À propos de cette édition
Résumé/Sommaire
Même les loups ont peur des Zogmes, ces créatures verticales prédatrices des autres Zogmes : ils traquent les loups, les capturent, les dressent ou les tuent, comme ils le font de toutes les autres créatures vivantes. Au reste, ils ont expliqué et donc asservi la nature tout entière, et ne craignent plus rien. Leur toute-puissance est telle que leur semence finit par métamorphoser tous ceux qui ont réussi à survivre tant bien que mal à leurs déprédations – et qui un jour s’éveillent en zogmes. Mais qu’advient-il le jour où tout a été transformé ? Un matin, même des agneaux n’ont plus peur.
Commentaires
Les lecteurs de Solaris se rappelleront peut-être deux textes d’André-Guy Robert publiés dans les numéros 60 et 61, « La Prison » et « La Gravité », textes qui se situaient dans ce « territoire de l’inquiétude » que la SF partage avec le fantastique et la littérature-tout-court par le biais d’une imagerie surréaliste, ou kafkaïenne, comme on l’avait dit avec raison à l’époque dans L’ASFFQ.
Cette nouvelle production d’André-Guy Robert indique que l’auteur continue à patrouiller dans le même territoire. Le court texte qu’il signe ici nous le montre aussi lorgnant du côté de la poésie : les phrases courtes séparées par un point mais qui pourraient aussi bien l’être par un retour à la ligne, le rythme haché, incantatoire, les répétitions avec variantes, toujours à quatre termes (comme les quatre éléments dans la philosophie antique ?), les images en raccourcis denses qui éclatent comme des flambées soudaines.
Et, comme de la poésie, le texte est équivoque, doté de multiples voix, de multiples voies : de multiples sens.

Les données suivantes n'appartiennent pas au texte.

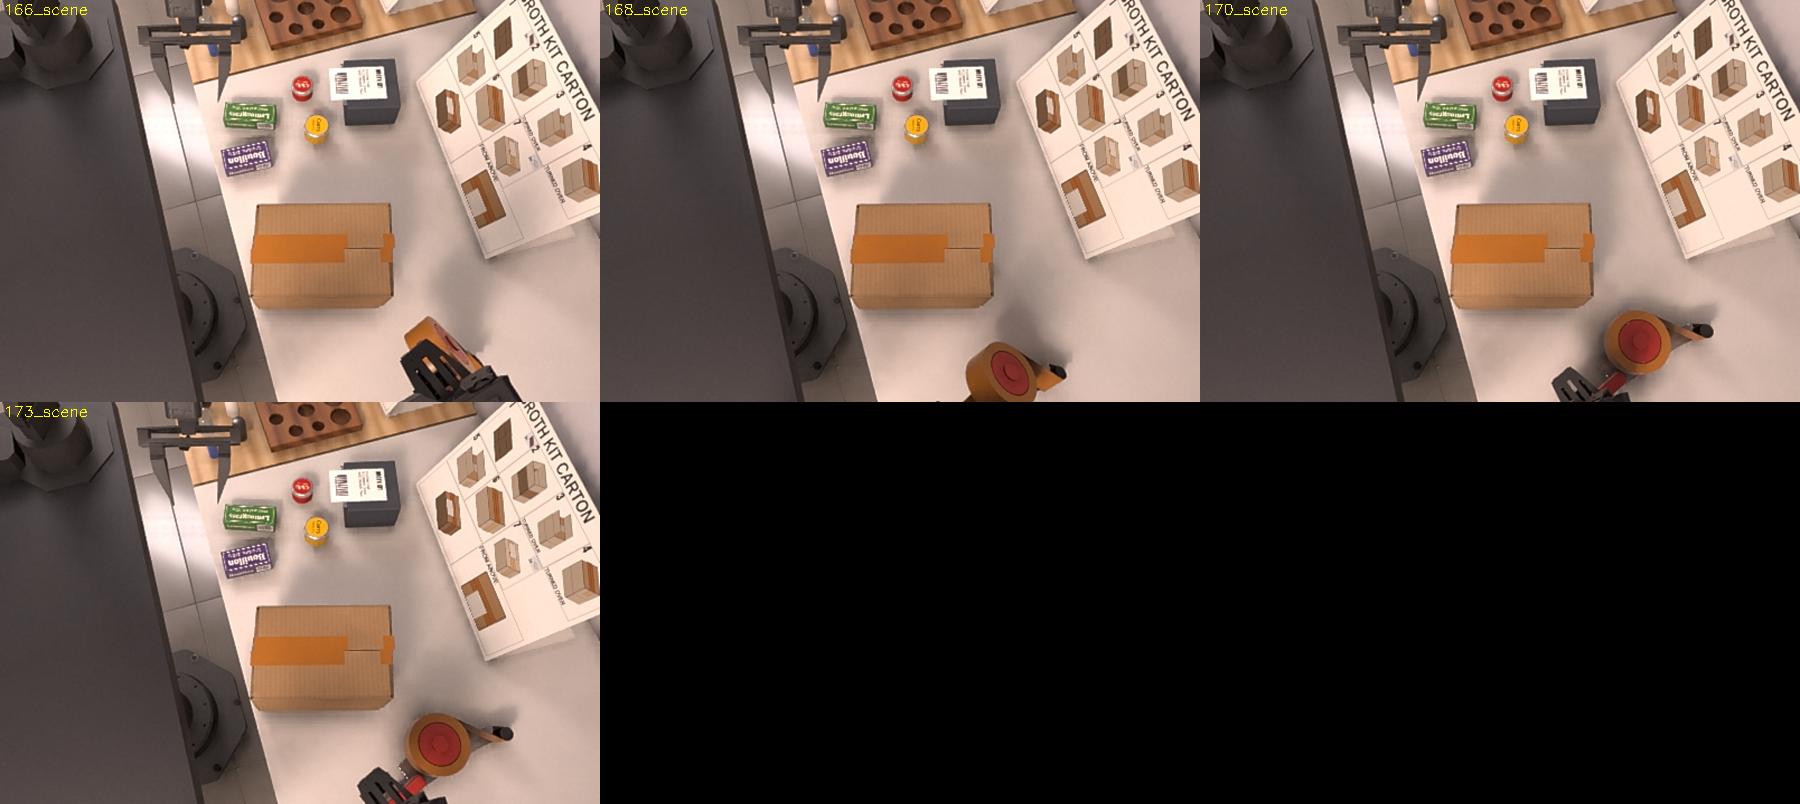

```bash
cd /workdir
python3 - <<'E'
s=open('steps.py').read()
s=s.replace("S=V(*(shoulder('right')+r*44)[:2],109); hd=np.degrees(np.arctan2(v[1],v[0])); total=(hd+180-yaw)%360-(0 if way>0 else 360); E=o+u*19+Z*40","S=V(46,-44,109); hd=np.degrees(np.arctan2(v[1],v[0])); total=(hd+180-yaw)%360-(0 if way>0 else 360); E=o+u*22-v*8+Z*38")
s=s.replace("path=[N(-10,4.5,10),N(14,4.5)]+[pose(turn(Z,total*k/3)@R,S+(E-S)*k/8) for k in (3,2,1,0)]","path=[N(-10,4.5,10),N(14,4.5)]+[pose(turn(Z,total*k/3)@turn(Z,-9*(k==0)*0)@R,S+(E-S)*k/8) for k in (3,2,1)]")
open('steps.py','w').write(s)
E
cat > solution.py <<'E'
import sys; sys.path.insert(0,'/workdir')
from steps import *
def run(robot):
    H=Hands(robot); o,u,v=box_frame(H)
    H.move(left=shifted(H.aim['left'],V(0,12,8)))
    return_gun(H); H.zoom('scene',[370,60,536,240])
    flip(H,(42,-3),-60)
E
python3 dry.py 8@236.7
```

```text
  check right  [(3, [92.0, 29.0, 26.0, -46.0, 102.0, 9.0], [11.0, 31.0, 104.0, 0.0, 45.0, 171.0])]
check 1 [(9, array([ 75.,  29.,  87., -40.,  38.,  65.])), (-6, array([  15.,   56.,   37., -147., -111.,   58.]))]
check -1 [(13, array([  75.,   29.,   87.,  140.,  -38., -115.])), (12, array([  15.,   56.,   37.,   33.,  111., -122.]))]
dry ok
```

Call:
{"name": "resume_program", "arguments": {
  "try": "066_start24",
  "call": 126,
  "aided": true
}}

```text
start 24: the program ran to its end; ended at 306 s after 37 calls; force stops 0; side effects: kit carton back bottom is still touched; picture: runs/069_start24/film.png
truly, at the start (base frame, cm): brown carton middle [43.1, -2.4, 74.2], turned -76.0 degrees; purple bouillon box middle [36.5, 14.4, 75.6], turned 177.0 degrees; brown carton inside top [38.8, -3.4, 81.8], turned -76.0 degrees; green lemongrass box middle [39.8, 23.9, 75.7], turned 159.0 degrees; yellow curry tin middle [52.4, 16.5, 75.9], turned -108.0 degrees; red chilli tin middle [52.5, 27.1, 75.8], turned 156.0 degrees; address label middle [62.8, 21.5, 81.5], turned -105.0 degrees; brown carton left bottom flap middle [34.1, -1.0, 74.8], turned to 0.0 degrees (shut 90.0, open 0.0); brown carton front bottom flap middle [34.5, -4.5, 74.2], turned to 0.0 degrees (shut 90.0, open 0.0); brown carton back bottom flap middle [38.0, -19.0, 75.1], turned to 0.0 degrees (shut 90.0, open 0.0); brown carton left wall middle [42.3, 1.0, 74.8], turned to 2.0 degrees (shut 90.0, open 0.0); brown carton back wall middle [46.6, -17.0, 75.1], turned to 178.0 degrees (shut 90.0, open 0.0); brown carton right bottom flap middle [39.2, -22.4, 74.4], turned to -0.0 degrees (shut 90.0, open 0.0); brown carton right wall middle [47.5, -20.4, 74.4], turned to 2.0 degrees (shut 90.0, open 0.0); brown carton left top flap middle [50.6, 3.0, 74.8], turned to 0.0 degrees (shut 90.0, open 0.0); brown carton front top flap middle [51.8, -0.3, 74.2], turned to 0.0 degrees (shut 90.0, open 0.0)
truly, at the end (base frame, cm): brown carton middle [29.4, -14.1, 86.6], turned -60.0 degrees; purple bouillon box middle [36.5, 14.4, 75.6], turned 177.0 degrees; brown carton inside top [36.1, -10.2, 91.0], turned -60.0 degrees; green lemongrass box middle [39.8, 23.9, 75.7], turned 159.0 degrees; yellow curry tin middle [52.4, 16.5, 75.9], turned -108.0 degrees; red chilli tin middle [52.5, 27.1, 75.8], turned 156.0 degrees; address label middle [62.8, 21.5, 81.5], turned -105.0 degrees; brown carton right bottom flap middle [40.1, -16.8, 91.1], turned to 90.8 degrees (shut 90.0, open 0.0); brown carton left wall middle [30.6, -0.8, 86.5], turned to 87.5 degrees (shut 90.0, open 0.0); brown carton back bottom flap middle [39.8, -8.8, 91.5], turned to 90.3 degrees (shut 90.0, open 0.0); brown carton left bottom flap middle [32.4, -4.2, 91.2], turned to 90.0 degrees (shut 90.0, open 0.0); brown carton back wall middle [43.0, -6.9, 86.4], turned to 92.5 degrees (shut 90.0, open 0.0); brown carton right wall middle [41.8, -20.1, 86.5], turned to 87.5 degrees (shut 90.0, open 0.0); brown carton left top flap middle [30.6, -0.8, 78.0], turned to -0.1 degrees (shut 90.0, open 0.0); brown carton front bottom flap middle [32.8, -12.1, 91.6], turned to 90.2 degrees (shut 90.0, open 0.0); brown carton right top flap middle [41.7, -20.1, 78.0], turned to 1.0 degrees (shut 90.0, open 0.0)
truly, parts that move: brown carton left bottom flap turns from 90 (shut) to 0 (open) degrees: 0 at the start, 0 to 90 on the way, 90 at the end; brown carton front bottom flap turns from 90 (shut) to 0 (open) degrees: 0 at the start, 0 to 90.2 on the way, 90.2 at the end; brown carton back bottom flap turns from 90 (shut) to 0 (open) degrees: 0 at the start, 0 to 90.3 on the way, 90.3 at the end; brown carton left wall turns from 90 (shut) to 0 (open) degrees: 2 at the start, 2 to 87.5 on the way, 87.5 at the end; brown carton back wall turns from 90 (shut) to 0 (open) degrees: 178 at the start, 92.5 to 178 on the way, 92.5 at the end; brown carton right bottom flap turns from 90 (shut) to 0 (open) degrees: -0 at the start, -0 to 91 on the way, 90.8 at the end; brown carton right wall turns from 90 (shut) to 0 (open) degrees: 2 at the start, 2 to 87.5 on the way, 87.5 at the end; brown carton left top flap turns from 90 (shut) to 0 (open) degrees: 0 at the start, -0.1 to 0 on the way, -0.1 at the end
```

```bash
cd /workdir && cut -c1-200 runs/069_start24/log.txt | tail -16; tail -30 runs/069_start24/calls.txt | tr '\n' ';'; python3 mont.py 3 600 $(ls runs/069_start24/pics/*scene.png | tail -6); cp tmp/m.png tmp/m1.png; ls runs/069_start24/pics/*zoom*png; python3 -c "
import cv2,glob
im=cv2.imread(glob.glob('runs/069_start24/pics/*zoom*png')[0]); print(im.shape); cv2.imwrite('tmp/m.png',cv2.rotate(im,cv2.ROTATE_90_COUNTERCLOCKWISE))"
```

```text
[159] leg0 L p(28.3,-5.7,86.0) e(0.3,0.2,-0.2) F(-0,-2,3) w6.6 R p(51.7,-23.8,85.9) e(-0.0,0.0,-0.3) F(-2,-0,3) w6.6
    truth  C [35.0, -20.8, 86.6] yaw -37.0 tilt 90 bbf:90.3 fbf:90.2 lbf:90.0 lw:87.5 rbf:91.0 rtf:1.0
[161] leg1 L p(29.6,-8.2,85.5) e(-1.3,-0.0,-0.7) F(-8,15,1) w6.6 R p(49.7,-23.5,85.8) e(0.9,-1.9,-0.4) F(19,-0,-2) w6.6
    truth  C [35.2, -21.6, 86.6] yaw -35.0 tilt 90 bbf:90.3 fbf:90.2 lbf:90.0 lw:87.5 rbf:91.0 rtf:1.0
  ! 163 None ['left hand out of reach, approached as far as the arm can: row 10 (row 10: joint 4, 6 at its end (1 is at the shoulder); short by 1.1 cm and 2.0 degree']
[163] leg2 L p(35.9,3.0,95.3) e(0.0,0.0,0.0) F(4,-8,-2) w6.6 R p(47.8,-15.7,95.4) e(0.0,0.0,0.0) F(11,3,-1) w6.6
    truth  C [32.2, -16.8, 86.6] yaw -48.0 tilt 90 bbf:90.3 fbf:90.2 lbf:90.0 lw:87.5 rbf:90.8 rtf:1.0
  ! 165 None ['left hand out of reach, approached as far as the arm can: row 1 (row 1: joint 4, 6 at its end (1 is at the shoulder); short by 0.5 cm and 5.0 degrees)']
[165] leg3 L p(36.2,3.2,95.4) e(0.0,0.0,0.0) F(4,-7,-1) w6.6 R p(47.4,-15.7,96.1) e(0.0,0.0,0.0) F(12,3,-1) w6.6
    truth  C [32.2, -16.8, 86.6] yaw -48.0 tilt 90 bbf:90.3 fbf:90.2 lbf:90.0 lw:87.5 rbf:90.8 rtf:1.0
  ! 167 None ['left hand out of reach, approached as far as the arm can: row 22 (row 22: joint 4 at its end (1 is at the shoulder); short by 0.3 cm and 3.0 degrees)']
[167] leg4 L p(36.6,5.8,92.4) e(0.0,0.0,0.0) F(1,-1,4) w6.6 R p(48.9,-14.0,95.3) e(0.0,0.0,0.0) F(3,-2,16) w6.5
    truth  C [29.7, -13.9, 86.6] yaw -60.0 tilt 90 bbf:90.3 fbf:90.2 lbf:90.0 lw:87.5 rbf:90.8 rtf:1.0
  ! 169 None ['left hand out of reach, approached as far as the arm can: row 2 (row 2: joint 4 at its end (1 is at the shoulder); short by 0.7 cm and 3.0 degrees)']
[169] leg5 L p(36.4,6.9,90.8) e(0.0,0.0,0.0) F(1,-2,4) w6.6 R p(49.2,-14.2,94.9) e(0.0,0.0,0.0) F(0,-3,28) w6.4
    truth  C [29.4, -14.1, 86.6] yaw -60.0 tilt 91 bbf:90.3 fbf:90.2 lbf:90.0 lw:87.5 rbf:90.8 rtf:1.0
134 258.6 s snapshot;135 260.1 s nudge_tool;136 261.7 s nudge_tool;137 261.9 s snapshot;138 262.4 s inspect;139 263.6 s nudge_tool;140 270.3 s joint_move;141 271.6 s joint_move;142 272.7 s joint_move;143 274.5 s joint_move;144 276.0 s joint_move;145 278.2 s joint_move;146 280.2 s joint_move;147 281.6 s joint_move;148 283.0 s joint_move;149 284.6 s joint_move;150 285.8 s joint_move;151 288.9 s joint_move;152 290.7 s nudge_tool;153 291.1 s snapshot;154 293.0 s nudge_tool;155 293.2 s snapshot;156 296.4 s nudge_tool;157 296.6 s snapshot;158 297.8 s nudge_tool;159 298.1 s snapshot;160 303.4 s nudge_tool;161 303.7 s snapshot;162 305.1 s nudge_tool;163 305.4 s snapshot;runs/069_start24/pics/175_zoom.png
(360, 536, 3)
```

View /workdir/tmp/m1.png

Ces Zogmes ravageurs, ce sont aussi bien les hommes de notre civilisation moderne dressés contre la nature que les ogres également universels des contes, passé, présent et futur rassemblés en un moment compact, lyrique et furieux… ou même encore les dogmes destructeurs des êtres comme des cultures.
Il serait possible, mais enfantin, de dresser un parallèle terme à terme entre ce texte et les déprédations écologiques précises qu’il attaquerait dans le « monde réel » : la réalité a, en fait, été ici fondue au creuset de l’imaginaire poétique, et ainsi transcendée – vers le bas, cependant. C’est du moins ce que me laisse à penser la dernière phrase du texte, nettement séparée du reste – on a passé une ligne et choisi le caractère gras – et que j’ai citée dans mon résumé : « Un matin, même des agneaux n’ont plus peur. » Le symbole de la faiblesse et de l’innocence, transformé en Zogme, n’a plus peur. Ce ne peut être une transformation positive… et que dire du substrat peut-être religieux de cette finale ? [ÉV]
- Source : L'ASFFQ 1993, Alire, p. 159-160.